No círculo das afluências: inscrições no olhar sobre os lagos Badajós e Piorini
Priscilla Oliveira de Souza(UFAM)
Os lagos Badajós e Piorini estão localizados no município de Codajás, mesorregião do Centro Amazonense e na microrregião do rio Coari, à margem esquerda do rio Solimões partindo-se da cidade de Manaus, estado Amazonas. A pesquisa na área de estudo trata da produção, transmissão e dos processos de negociações de saberes coletivos a respeito dos referidos lagos amazônicos.
Hoje, no lago de Badajós, há um silêncio comprido, que começa nos corações, e um silêncio de imensidade, que acaba nos astros. Badajós compactua com outros círculos hidrográficos que têm fama de grandeza: Coari, Peorini, Mamiá, Anamã, Acará... (BASTOS, 1929)

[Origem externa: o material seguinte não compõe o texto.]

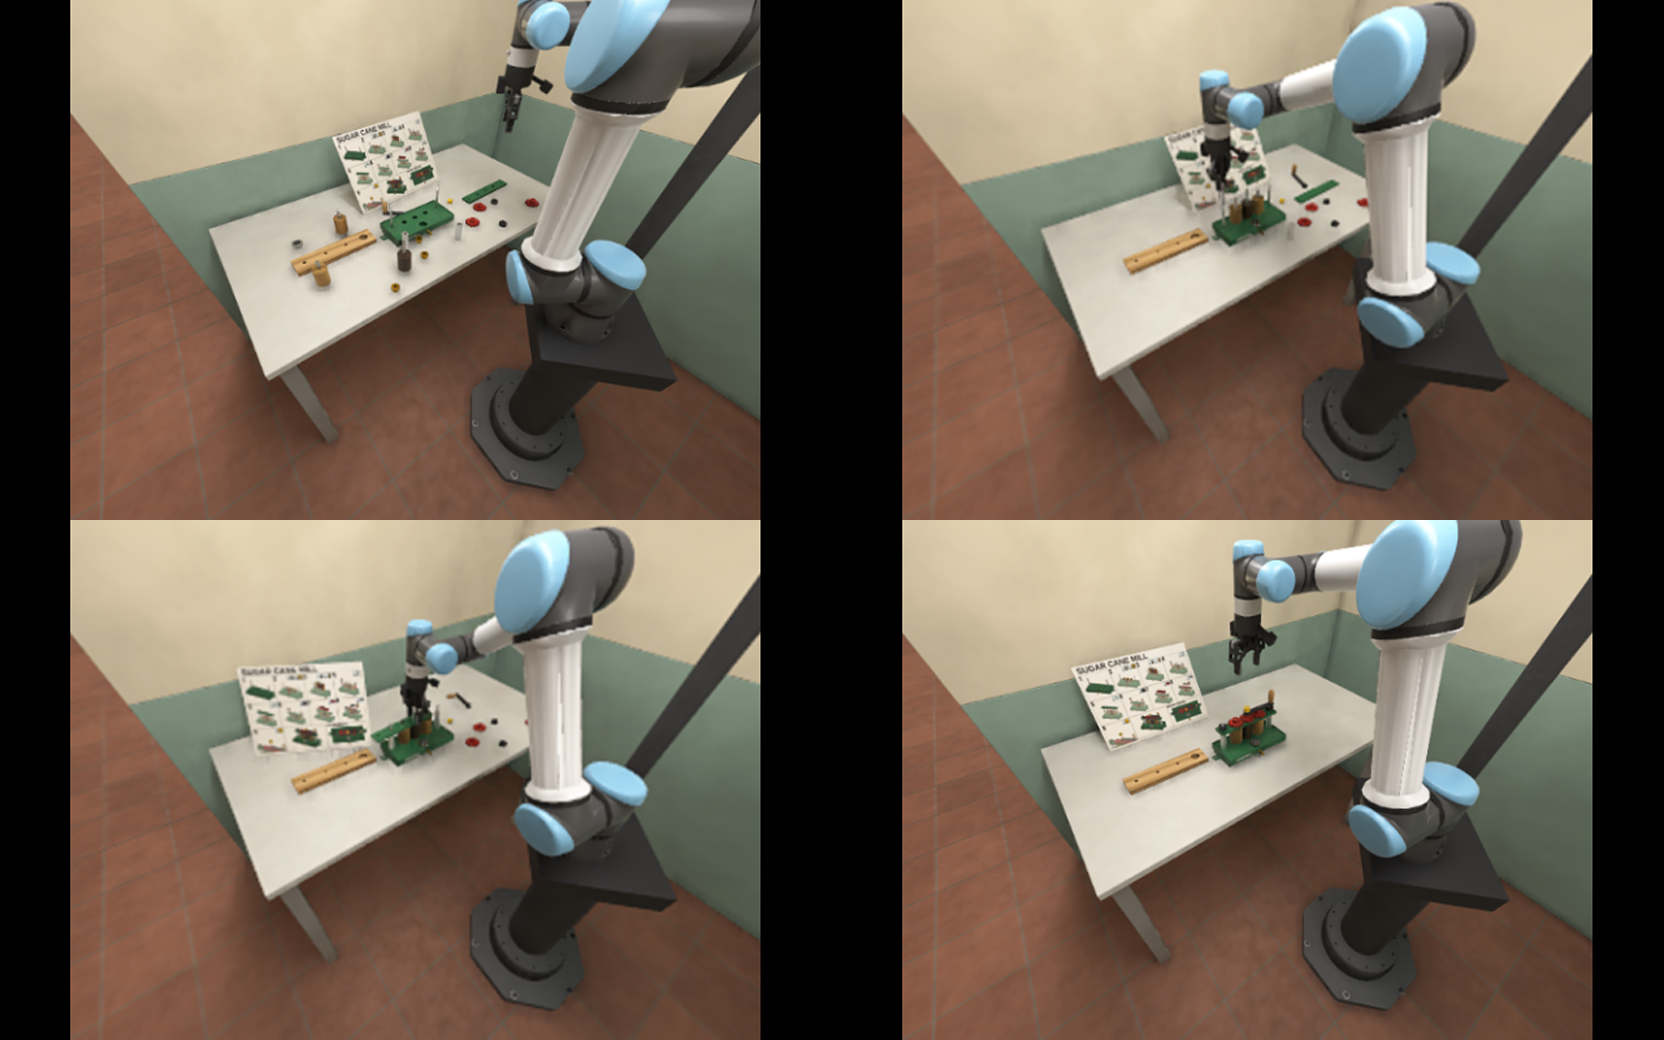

A chegada da pescaria é consolidada com a divisão e a venda do pescado. O resultado dessas atividades de trabalho, se não são destinados a fins de consumo familiar, constituem-se em negociações com barcos que adentram o lago para comercializar, com os moradores do Povoado e de outras comunidades também. São compradores do pescado, da banana, da farinha, do açaí e da castanha que, em períodos específicos, movimentam a rede de negociações entre compradores de fora dos mercados e feiras das cidades de Codajás e Manaus, e moradores do Povoado.
Objetivou-se fazer uma leitura cruzada das expressões narrativas coletadas em campo com uma abordagem capaz de englobar as dimensões histórico-sociais, buscando compreender como se processam as percepções dos moradores sobre abundância em relação ao aspectos naturais.
A gente passa ás vezes uma madrugada toda pescando e se não vai todo mundo, pelo menos a maioria vai, ás vezes passa dias...a gente entra por esses lagos daí...monta barraco, forra o teto só pra passar a noite, vai os filhos, sobrinhos, coloca malhadeira, espera, passa frio e até fome, todo mundo...é uma aventura porque a gente não sabe o que vai acontecer (Diário de campo, outubro/ 2007: relato de Ivanete, 42 anos, moradora do Povoado de Badajós)
No círculo das afluências: inscrições no olhar sobre os lagos Badajós e Piorini é o conjunto de oito fotografias elaboradas pela pesquisadora Priscilla Souza e editadas pelo fotógrafo Marcelo Ismar Santana. Um trabalho colaborativo fundamentado nas vivências do trabalho de campo.
O momento da raspagem da mandioca para a produção da farinha a ser consumida e comercializada, envolve a família, parceiros, parentes e amigos que completam a força de trabalho. As mulheres conversam sobre fatos cotidianos do Povoado, fazem confissões sobre si, contam sobre infância e juventude, namoros, expressam opiniões sobre o comportamento dos moradores, falam sobre lembranças passadas e planos para o futuro de seus filhos e no meio dos relatos indicam quem é bom pescador no Povoado.
O contexto de realização da pesquisa na área de estudo ocorreu a partir do estabelecimento de uma rede de relações sociais baseada em conversas, entrevistas e observação participante.
Nas praias que se formam no período da seca crianças ocupam seus espaços de sociabilidade com brincadeiras em canoas, banhando-se ou brincando de fazer poço.
Só céu e água. Durante horas, dias e entre uma comunidade e outra só vemos céu e água. Chega às vezes é cansativo, mas o Piorini é muito grande. Tem que saber navegar, levar o barco... (Jeferson Dantas, trabalhador do lago Piorini).
A incursão no cotidiano de vivências e práticas sociais dos moradores da área de estudo resultou na possibilidade de realização da pesquisa junto à famílias de pescadores, junto às mulheres, jovens e crianças, visualizando saídas e chegadas de pescadores, participando de seus espaços e eventos de sociabilidade.
A proximidade, o contato e a experiência no uso, no manuseio da canoa, como meio de transporte começa muito cedo, ainda criança, com o pai, a mãe, com os dois, ou com irmãos mais velhos; nas brincadeiras de alagação na margem rasa do lago, simulando perigos de afogamento ou perda de carga e mercadorias (Diário de Campo, abril/2008).
Crianças vão aprendendo a equilibrar o corpo passar pelo banzeiro, remar, guiar motor, atar malhadeiras, tirar água da canoa, arrumar e calcular o peso da carga a ser embarcada de modo a não afundar a canoa e a se movimentar no interior das embarcações. (Diário de Campo, abril/2008).